Previsto no artigo 482 da CLT, que trata das justas causas para rescisão do contrato de trabalho, ato de insubordinação é a conduta do empregado em que ele se recusa a cumprir ordens legítimas do empregador ou a obedecer às normas da empresa, sem justificativa legal ou válida.

De acordo com o processo, a empregada foi contratada em 19 de agosto de 2024 para trabalhar na residência do empregador, cumprindo jornada de segunda a quinta-feira, das 7h às 17h, e às sextas-feiras, das 7h às 16h. O vínculo durou dois meses, e a carteira de trabalho não foi apresentada para o registro do emprego.

Dever legal

Segundo os autos, o empregador solicitou diversas vezes a entrega do documento para formalizar o contrato, mas a empregada apresentava justificativas para adiar a entrega, afirmando que não estava com o documento naquele momento, que precisaria procurá-lo ou que o levaria em outra oportunidade — o que não aconteceu.

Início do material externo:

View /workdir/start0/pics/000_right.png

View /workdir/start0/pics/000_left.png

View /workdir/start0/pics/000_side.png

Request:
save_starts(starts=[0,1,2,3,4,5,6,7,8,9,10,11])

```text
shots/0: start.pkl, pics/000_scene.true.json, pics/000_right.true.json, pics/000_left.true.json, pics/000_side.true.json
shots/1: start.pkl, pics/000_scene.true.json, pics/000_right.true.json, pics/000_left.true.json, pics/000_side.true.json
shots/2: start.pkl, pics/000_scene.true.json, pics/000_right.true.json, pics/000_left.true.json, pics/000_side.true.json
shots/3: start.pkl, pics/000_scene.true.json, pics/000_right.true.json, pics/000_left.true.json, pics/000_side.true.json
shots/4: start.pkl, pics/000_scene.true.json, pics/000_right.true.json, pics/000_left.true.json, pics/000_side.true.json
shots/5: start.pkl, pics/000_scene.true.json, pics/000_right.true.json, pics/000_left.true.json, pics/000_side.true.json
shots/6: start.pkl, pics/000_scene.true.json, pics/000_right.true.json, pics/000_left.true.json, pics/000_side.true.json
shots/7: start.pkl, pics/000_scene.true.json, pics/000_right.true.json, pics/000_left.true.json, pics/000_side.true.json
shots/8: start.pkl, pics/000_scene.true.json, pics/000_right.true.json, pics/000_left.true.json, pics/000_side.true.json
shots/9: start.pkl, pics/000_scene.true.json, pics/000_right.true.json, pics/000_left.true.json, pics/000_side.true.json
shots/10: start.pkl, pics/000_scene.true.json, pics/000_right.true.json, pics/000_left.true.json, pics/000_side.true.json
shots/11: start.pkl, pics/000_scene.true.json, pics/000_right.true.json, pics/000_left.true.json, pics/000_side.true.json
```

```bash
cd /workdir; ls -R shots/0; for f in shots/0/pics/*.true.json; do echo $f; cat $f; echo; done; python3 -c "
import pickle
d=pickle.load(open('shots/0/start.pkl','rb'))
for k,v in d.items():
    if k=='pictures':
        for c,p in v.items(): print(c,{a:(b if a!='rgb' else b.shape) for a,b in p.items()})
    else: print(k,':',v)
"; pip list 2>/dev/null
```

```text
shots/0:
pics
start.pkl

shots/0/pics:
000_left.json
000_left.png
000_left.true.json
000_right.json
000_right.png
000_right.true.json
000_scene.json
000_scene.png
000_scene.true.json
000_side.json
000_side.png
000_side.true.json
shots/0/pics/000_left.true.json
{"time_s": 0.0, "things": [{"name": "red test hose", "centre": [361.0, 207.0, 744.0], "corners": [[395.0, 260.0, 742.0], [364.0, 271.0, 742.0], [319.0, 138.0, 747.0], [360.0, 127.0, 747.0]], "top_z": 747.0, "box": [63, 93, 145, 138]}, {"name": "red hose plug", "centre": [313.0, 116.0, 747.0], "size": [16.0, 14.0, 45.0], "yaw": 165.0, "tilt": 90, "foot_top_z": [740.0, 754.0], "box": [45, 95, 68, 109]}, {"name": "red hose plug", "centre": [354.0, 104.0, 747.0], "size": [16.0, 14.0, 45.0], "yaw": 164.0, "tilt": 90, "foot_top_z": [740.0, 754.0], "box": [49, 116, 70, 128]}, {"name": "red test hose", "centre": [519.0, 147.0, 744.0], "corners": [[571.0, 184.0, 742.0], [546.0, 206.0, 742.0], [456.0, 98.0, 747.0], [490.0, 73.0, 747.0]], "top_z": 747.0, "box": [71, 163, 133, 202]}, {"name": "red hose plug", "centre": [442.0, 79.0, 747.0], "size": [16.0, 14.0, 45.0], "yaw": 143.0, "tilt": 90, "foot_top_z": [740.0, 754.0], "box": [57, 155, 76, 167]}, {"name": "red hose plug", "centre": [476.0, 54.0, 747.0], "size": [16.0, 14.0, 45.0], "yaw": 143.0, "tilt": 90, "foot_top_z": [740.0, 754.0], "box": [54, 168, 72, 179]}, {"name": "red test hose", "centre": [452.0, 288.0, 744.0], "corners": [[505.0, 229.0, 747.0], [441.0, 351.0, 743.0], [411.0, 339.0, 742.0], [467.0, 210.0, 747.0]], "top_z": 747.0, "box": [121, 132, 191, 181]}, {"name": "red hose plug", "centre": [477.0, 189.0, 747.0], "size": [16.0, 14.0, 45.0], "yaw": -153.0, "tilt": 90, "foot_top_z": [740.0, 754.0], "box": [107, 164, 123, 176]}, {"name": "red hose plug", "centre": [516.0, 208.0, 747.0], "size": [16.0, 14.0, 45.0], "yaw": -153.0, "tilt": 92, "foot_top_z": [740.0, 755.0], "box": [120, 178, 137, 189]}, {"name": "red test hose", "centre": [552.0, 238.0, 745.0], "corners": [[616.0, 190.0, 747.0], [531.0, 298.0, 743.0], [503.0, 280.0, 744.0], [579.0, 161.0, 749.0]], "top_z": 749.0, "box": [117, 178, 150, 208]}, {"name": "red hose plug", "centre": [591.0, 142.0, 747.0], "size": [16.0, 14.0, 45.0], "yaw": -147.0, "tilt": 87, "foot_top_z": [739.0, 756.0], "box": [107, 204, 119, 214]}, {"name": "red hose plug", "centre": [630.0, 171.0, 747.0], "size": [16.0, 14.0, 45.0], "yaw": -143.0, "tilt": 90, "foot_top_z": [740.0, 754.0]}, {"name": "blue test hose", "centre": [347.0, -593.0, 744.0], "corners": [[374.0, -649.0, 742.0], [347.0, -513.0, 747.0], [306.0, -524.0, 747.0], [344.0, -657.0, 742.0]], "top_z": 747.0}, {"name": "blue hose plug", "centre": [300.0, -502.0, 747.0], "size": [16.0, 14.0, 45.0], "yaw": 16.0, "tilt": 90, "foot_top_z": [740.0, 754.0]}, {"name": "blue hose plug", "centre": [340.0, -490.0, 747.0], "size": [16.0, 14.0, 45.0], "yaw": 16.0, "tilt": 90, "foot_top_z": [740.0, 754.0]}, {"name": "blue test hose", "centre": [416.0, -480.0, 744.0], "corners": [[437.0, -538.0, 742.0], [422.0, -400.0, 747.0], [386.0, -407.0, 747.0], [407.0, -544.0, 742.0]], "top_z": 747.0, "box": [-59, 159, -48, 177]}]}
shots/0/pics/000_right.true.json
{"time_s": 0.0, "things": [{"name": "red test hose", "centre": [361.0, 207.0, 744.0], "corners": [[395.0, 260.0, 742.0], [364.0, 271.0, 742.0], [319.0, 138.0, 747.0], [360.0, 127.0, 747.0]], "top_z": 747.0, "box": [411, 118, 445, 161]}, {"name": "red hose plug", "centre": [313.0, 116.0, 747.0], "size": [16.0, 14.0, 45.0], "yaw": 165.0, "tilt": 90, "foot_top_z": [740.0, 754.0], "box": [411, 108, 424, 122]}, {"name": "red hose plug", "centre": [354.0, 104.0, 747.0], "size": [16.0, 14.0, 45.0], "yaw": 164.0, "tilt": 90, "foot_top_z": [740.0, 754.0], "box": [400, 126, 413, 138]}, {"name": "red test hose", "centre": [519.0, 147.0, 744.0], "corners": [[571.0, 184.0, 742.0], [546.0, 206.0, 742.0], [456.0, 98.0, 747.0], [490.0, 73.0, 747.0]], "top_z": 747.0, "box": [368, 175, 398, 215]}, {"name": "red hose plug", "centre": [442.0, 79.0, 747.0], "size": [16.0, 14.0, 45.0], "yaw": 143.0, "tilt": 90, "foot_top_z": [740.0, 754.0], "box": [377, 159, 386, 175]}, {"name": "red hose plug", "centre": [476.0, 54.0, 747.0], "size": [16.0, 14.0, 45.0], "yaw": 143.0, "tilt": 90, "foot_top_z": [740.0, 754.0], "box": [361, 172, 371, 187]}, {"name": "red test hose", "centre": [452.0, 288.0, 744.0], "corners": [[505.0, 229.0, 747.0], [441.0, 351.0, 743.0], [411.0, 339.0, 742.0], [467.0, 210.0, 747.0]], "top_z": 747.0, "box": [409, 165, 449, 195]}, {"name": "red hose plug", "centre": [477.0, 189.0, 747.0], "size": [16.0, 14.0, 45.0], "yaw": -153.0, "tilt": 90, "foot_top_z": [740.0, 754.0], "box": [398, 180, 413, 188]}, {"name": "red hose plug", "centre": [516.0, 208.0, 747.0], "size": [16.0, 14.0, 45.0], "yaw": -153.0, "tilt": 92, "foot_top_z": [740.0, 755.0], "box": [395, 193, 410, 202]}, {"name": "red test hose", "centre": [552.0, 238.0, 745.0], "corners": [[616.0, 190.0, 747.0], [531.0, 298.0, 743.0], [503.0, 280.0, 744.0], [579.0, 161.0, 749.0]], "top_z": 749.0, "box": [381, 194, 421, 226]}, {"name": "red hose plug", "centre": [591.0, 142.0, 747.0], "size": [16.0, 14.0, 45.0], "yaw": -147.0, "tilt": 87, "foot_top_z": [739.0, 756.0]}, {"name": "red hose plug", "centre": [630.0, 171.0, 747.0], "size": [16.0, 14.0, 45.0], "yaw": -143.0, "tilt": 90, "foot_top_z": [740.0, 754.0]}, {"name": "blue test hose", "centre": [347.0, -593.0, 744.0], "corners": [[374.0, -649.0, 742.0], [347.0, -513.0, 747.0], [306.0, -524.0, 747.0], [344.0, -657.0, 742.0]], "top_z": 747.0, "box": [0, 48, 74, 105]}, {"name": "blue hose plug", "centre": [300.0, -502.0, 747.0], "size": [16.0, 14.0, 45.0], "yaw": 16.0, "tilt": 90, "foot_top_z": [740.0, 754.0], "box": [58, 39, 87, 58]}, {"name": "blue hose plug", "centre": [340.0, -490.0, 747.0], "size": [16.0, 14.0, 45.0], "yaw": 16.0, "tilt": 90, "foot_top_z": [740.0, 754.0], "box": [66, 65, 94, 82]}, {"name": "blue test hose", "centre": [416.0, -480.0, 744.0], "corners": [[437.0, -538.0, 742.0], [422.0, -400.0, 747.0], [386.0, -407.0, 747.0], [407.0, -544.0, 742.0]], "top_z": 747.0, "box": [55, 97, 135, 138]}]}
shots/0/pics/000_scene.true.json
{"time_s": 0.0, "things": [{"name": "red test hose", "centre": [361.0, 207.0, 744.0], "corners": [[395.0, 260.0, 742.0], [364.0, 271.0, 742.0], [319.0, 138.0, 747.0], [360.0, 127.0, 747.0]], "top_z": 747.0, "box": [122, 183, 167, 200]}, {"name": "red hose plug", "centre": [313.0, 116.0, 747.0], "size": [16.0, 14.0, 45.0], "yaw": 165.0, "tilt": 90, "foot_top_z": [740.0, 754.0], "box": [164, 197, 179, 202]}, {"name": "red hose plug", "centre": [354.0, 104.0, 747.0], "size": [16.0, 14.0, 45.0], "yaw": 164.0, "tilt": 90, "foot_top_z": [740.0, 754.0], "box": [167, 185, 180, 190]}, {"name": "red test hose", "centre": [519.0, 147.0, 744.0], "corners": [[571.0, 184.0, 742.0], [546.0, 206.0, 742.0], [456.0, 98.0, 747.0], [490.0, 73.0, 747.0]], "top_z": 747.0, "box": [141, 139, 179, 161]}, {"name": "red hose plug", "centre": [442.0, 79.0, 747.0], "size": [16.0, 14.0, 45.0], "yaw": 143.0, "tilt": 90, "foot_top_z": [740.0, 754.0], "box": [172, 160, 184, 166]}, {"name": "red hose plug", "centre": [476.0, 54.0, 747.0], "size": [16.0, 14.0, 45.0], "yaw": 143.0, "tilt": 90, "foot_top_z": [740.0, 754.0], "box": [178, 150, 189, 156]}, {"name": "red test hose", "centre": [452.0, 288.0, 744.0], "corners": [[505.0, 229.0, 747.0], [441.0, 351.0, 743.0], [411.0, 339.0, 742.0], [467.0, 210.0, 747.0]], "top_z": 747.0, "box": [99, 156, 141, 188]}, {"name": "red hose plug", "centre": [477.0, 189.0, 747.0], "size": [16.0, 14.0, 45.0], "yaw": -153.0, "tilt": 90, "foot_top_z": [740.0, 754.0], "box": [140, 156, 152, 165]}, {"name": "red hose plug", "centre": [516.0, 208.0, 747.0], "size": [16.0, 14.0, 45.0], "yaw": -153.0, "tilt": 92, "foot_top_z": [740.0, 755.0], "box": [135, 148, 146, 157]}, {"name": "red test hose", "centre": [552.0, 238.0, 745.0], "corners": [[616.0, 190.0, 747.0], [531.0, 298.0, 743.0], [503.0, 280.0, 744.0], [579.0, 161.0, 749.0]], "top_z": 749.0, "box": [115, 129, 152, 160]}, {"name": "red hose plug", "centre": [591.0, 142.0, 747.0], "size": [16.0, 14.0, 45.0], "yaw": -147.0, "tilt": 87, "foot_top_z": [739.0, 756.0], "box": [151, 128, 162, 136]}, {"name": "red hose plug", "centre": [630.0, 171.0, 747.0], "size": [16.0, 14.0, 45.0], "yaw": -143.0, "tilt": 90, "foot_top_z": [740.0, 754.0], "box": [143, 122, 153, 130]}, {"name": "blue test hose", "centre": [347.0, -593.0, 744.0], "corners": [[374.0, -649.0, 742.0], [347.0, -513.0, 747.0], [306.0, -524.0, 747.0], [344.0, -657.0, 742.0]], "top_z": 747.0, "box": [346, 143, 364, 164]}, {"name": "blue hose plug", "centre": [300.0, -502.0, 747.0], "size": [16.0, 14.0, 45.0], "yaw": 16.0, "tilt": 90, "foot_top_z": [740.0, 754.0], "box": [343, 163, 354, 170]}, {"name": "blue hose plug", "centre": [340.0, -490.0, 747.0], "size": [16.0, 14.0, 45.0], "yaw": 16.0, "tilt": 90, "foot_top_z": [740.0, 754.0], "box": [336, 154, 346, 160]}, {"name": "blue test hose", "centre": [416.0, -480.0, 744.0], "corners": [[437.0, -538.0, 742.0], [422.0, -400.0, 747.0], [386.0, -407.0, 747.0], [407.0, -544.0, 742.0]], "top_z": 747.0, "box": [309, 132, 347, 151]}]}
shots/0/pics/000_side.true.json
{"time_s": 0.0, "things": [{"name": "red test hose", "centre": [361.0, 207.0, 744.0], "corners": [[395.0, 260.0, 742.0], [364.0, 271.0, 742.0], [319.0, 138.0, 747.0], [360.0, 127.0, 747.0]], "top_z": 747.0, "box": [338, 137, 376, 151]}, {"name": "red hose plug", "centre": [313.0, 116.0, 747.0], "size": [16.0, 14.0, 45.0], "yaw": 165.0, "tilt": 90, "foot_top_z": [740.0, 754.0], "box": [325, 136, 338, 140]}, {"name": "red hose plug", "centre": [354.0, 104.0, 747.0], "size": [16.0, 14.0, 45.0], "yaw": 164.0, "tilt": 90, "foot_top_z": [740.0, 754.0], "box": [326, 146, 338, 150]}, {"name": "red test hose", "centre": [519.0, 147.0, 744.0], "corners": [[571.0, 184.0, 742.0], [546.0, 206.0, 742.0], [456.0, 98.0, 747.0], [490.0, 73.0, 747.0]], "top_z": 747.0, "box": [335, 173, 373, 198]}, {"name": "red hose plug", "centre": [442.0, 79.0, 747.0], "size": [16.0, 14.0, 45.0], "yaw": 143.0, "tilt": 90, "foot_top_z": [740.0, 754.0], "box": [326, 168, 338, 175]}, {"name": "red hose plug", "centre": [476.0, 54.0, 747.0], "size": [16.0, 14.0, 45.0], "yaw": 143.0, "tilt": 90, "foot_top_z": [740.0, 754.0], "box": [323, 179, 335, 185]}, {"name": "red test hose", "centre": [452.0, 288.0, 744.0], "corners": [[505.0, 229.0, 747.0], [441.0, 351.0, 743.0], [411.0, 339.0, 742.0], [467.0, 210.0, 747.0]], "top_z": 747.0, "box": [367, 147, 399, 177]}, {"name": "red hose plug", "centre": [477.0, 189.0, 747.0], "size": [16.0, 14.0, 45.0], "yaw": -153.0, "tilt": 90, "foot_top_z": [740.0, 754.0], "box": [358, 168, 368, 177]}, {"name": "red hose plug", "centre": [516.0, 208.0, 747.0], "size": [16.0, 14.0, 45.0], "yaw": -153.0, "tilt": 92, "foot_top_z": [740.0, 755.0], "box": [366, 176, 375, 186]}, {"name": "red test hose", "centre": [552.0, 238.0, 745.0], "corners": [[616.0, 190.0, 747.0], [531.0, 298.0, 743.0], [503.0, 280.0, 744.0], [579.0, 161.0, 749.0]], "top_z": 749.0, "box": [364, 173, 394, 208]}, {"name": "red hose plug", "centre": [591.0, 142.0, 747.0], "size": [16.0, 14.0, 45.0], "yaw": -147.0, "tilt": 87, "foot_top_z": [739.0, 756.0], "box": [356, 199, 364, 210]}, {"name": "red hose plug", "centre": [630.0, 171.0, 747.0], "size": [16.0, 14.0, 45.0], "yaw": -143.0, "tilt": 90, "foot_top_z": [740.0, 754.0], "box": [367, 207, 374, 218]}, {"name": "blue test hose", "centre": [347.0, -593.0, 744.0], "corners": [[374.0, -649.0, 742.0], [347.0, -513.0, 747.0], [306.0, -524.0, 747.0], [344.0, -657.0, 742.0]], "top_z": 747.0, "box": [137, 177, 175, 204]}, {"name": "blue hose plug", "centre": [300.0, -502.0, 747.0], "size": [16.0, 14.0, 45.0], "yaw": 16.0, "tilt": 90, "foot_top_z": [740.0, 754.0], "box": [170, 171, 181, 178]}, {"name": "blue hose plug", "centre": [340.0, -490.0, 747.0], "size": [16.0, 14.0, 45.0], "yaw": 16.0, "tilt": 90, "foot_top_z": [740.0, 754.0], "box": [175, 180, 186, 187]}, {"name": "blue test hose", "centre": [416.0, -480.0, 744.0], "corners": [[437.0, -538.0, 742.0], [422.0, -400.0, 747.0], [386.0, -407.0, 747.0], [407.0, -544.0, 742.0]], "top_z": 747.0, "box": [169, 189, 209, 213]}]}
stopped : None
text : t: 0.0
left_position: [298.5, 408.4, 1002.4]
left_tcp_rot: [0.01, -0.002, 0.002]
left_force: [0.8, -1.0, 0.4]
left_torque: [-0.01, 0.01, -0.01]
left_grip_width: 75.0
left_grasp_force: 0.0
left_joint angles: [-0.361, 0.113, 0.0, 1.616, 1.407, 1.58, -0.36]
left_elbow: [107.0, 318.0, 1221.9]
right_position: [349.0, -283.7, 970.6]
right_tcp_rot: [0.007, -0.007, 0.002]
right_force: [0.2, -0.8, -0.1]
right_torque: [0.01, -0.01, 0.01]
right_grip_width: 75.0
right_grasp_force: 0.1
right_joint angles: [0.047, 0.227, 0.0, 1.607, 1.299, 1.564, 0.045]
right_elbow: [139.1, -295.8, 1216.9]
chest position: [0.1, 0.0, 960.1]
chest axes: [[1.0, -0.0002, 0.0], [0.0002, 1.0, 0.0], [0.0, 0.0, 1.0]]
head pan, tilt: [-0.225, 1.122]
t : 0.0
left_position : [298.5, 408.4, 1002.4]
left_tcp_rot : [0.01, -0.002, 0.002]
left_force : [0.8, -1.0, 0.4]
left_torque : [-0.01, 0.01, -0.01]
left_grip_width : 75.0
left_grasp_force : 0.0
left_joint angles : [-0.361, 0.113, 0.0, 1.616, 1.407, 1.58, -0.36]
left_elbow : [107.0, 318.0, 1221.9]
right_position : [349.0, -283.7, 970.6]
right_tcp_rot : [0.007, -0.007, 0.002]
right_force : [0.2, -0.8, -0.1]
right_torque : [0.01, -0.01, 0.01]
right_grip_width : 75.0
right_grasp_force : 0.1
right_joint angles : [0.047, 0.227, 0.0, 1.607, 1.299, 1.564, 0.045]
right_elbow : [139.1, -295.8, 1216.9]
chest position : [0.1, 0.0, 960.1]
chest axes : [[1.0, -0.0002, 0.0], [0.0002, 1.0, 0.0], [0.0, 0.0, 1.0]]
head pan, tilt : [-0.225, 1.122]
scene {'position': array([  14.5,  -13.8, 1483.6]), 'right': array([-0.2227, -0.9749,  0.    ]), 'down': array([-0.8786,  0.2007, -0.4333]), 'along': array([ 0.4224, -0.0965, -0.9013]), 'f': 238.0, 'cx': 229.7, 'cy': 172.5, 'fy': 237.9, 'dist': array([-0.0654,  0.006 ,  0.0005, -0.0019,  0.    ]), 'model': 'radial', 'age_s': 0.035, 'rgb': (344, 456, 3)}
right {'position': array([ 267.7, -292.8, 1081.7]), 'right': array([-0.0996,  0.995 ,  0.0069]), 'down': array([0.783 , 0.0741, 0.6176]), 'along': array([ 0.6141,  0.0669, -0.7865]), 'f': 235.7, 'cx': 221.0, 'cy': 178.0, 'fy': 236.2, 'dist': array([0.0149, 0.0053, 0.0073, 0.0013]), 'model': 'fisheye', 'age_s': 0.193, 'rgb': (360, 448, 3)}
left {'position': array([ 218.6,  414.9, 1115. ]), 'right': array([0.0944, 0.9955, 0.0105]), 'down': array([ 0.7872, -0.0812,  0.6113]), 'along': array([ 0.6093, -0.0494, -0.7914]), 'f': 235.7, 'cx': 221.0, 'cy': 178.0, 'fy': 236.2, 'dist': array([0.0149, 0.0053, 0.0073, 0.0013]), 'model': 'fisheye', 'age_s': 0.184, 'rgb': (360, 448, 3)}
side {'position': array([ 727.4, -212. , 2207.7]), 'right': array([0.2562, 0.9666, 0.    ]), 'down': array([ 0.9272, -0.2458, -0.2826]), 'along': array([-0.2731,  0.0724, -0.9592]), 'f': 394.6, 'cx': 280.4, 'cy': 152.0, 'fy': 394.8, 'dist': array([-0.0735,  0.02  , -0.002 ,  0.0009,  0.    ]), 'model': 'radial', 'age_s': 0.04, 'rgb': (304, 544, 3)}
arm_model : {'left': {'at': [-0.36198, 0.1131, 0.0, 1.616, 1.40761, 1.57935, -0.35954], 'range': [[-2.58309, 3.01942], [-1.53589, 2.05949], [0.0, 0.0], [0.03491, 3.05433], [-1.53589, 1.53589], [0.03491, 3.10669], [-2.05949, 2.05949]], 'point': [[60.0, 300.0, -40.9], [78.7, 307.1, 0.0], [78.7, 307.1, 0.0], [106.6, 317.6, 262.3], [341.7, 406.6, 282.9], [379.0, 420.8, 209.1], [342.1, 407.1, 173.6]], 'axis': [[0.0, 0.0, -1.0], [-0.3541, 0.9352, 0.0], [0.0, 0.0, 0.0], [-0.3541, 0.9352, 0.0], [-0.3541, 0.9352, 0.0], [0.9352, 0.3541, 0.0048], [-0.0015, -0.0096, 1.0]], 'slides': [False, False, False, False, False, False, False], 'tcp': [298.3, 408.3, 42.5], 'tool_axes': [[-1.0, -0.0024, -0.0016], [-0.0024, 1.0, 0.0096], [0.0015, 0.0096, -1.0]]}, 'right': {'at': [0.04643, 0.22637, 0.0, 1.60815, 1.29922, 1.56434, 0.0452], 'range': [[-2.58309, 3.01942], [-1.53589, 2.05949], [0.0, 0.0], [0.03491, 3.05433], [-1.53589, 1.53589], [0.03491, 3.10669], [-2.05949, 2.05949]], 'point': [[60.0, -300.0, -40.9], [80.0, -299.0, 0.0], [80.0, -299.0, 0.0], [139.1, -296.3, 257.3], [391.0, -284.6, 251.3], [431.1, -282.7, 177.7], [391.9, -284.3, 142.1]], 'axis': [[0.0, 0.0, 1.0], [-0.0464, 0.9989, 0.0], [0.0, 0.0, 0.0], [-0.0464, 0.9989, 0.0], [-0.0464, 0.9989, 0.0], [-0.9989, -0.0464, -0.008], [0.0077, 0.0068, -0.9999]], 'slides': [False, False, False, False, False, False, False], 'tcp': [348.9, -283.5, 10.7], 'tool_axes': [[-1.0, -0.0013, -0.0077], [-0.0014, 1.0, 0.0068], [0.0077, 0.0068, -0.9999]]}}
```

No voto, o desembargador Luís Carneiro, relator do caso, observou que as conversas demonstram que o empregador insistiu na solicitação da CTPS ao longo do contrato justamente para cumprir a obrigação legal de registrar o vínculo de emprego. “A recusa reiterada da trabalhadora em apresentar o documento, indispensável para a formalização do contrato, configura ato de insubordinação, pois impede o empregador de cumprir dever legal relacionado à anotação do vínculo, além de contrariar os deveres de colaboração e boa-fé que devem orientar a relação de trabalho”, concluiu.

O relator votou pelo reconhecimento da justa causa, posição que foi acompanhada pelos demais integrantes da 5ª Turma.